Researchers publishing in Aging Cell have elucidated a relationship between aging, the loss of smell, and NAD+ in a mouse model.
Olfactory ability declines with age
Roughly half of people over the age of 65 experience a decreased ability to smell [1], and research has shown that it is an early biomarker for neurodegenerative diseases, such as Alzheimer’s and Parkinson’s [2]. However, it can also occur even without such diseases.
Tests have been thoroughly developed to determine performance in four major areas of olfaction: detection, sensitivity, habituation, and discrimination. These four areas are common between mice and human beings [2]. These four tests, along with biomarker examinations, were incorporated into this study.
A detailed examination
In the detection test, hungry wild-type mice were placed into an enclosure with buried food, and the amount of time needed to find and dig up the food was measured. Mice at 5, 13, and 21 months of age all performed similarly; however, mice at 31 months of age were much slower. As all of these mice moved at similar speeds, the results were not due to mobility.
Younger mice were much more able to differentiate pure water from water mixed with orange extract at a very low concentration. This sensitivity was shown to decrease somewhat at 21 months, and it was severely impaired at 31 months.
Mice spend less time sniffing at odors they recognize, and this fact was used for habituation tests. While older mice spent less time sniffing in general, even old mice were able to become habituated to familiar odors.
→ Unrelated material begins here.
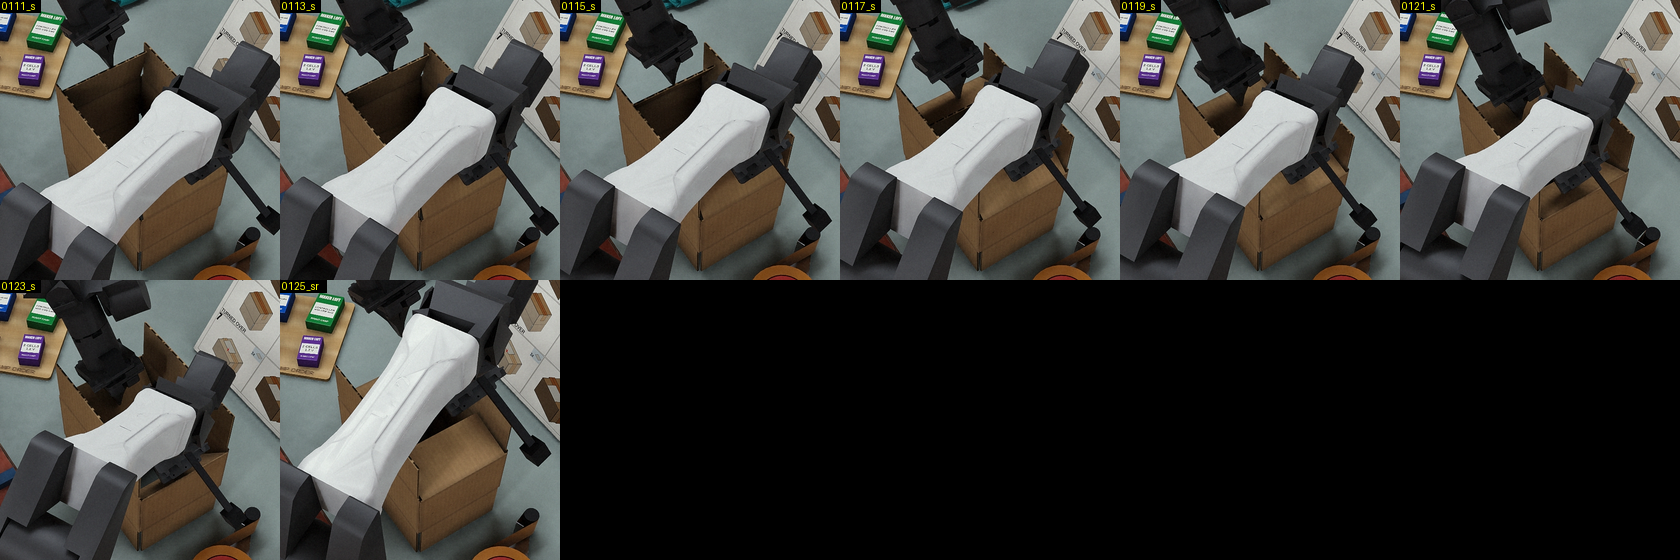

Like many other social mammals, such as dogs, mice can identify each other by the smell of their urine, and this fact was used as part of the discrimination test. This particular ability seemed to be steadily lost after the age of five months. However, discrimination testing for food odors showed that even the old mice could distinguish between such foods as lemons and limes.
Biomarker tests run on the mice’s olfactory tissue corroborated these results. Cholesterol metabolism was altered, some metabolites showed effects on the immune system, and osmolytes, which are responsible for cellular volume and can affect neuronal function [3], were altered as well. Inflammation was also found to be increased, as were immune-related microglia and astrocytes. As expected, biomarkers of DNA damage were increased in the older mice.
NR restored some ability
As occurs in many other tissues with aging, the older mice had reduced levels of NAD+ in their olfactory centers. While 24-month-old mice given NR in their water for eight months did not show any advantages over a control group in olfactory sensitivity or discrimination, they did significantly improve in the buried food test. The treated mice lived longer on average, and proteins related to DNA damage were also significantly decreased, which corroborates a previous study [4].
Conclusion
While this study sheds considerable light on how mice age in their sense of smell, and what biomarkers in the olfactory region change with age, more research is needed to understand the root causes and develop potential treatments. NAD+ does seem to be a piece of this puzzle, but more pieces will need to be filled in if the sense of smell can be fully restored to older mice and to older people.
Literature
[1] Palmquist, E., Larsson, M., Olofsson, J. K., Seubert, J., Bäckman, L., & Laukka, E. J. (2020). A prospective study on risk factors for olfactory dysfunction in aging. The Journals of Gerontology: Series A, 75(3), 603-610.
[2] Dan, X., Wechter, N., Gray, S., Mohanty, J. G., Croteau, D. L., & Bohr, V. A. (2021). Olfactory dysfunction in aging and neurodegenerative diseases. Ageing Research Reviews, 70, 101416.
[3] Fisher, S. K., Heacock, A. M., Keep, R. F., & Foster, D. J. (2010). Receptor regulation of osmolyte homeostasis in neural cells. The Journal of Physiology, 588(18), 3355-3364.
[4] Hou, Y., Wei, Y., Lautrup, S., Yang, B., Wang, Y., Cordonnier, S., … & Bohr, V. A. (2021). NAD+ supplementation reduces neuroinflammation and cell senescence in a transgenic mouse model of Alzheimer’s disease via cGAS–STING. Proceedings of the National Academy of Sciences, 118(37), e2011226118.